The Book of the Week is “The Last Resort: A Memoir of Zimbabwe” by Douglas Rogers, published in 2010. The author of this extremely suspenseful ebook describes how his landowner-parents fared in the years after the spring of 2000, when Zimbabwean dictator Robert Mugabe ordered that land owned by light-skinned people be taken over by dark-skinned. The author’s family was light-skinned.
This is a lurid story of how the use of three major instruments of power– lawyers, guns and money– did not necessarily play as important a role in his parents’ fate as their history, the relationships they formed and actions they took.
Rogers was a travel writer who had moved out of the country long before. His parents had stayed to defend their property in Mutare, (about 180 miles from Harare) on which, because it was land unsuitable for farming, in 1992 they had built a resort that originally hosted young backpackers in its chalets.
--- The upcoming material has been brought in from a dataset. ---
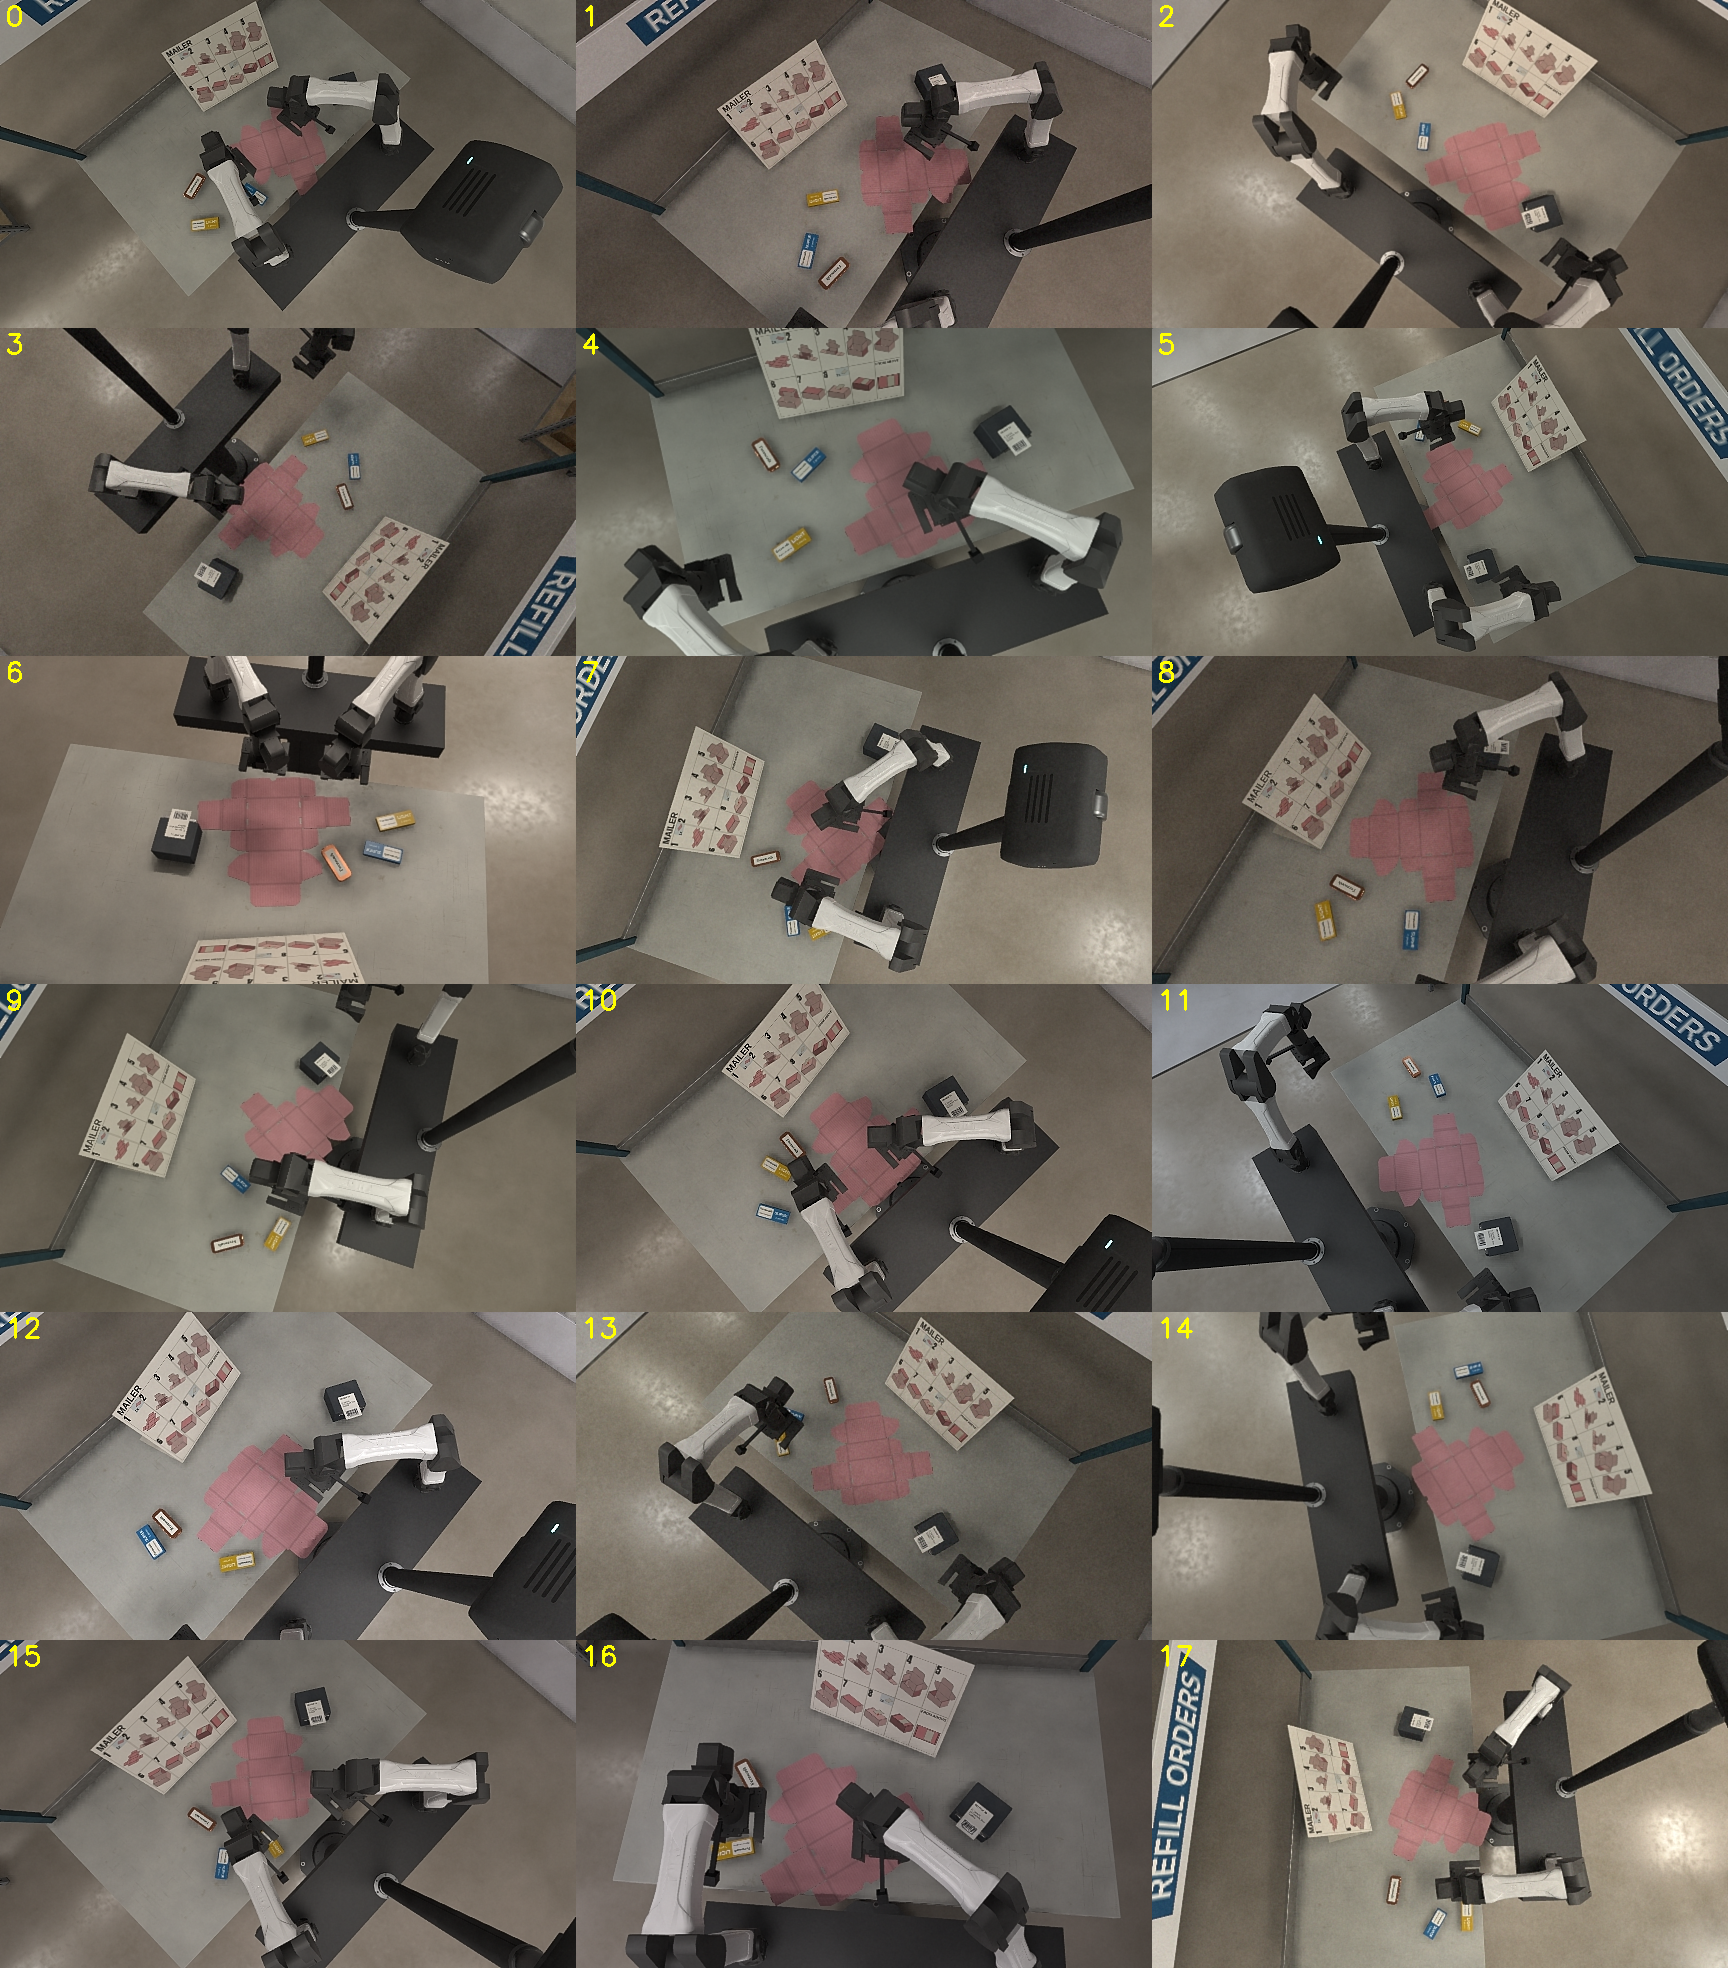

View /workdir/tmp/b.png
Read the book to learn about:
a) the irreverent goings-on and clientele at the resort through the years,
b) how his father fared in attempting to deal with the lawless, bureaucratic Zimbabwean government, and
c) whether the author’s parents’ dealings with various people– pro-Mugabe (officials, thugs who perpetrated violence against whites, and those who had the government’s permission to move onto the property of the light-skinned) and anti-Mugabe (activists and fighters)– allowed them to survive.